- Born: April 24, 1971 (age 53) Toronto, Ontario, Canada
- Height: 5 ft 11 in (180 cm)
- Weight: 175 lb (79 kg; 12 st 7 lb)
- Position: Centre
- Shot: Left
- Played for: San Jose Sharks
- NHL draft: 199th overall, 1991 San Jose Sharks
- Playing career: 1991–2001

= Dale Craigwell =

Canadian ice hockey player (born 1971)

Dale A. Craigwell (born April 24, 1971) is a Canadian former professional hockey player who played professionally for 9 years and played parts of 3 years with the San Jose Sharks in the NHL. He played centre and shot left-handed.

==Biography==
Craigwell was born in Toronto, Ontario. As a youth, he played in the 1984 Quebec International Pee-Wee Hockey Tournament with a minor ice hockey team from Oshawa.

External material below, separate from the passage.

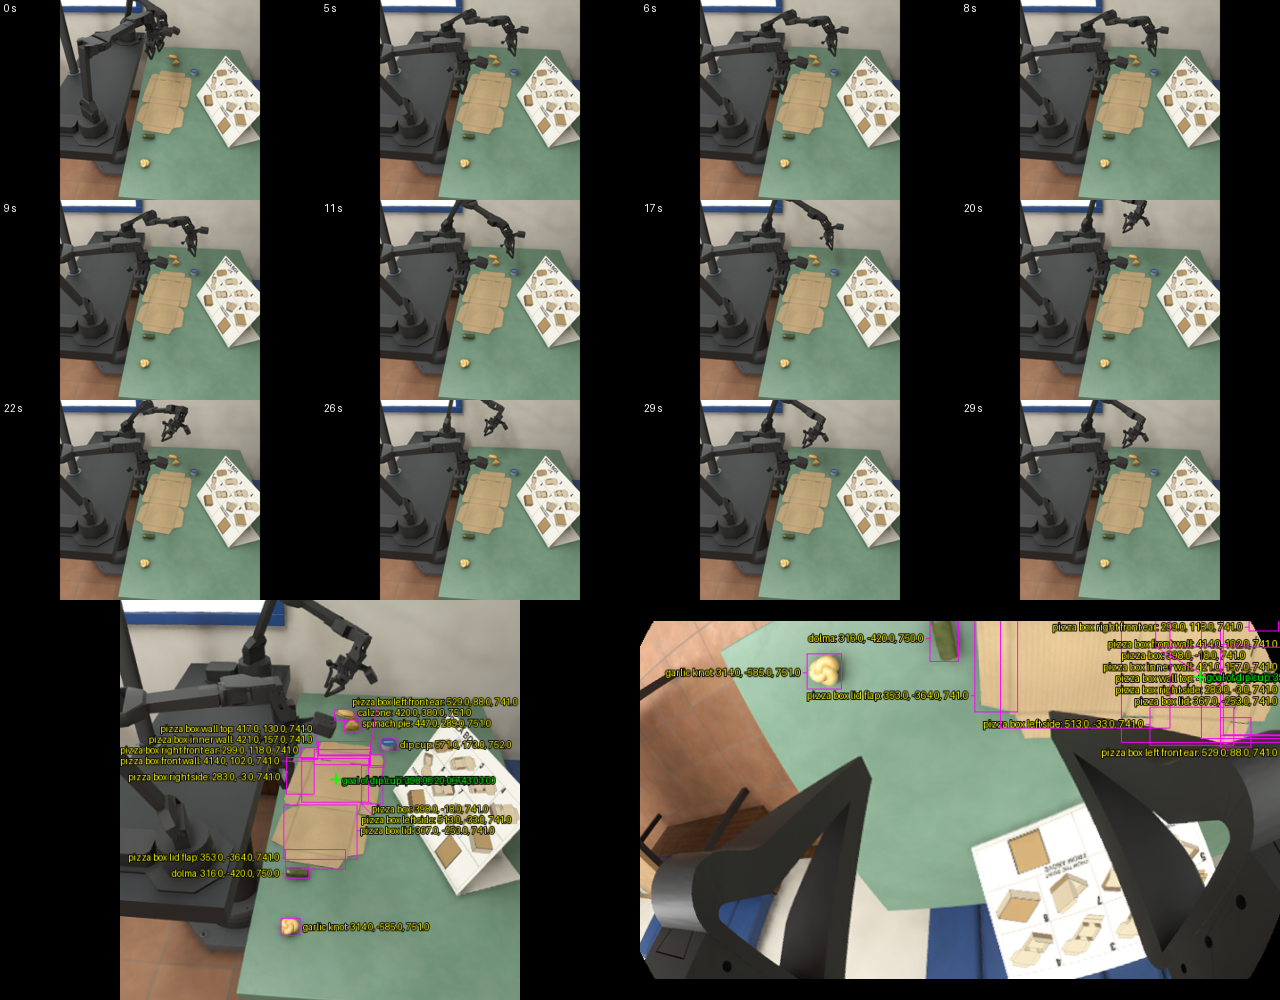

Craigwell was drafted by the Sharks in the 10th round, 199th overall in the 1991 NHL Entry Draft. He was the 11th player ever drafted by the Sharks. Prior to being drafted he played in the Ontario Hockey League with the Oshawa Generals for 3 years, scoring 95 points in 56 games his final year there.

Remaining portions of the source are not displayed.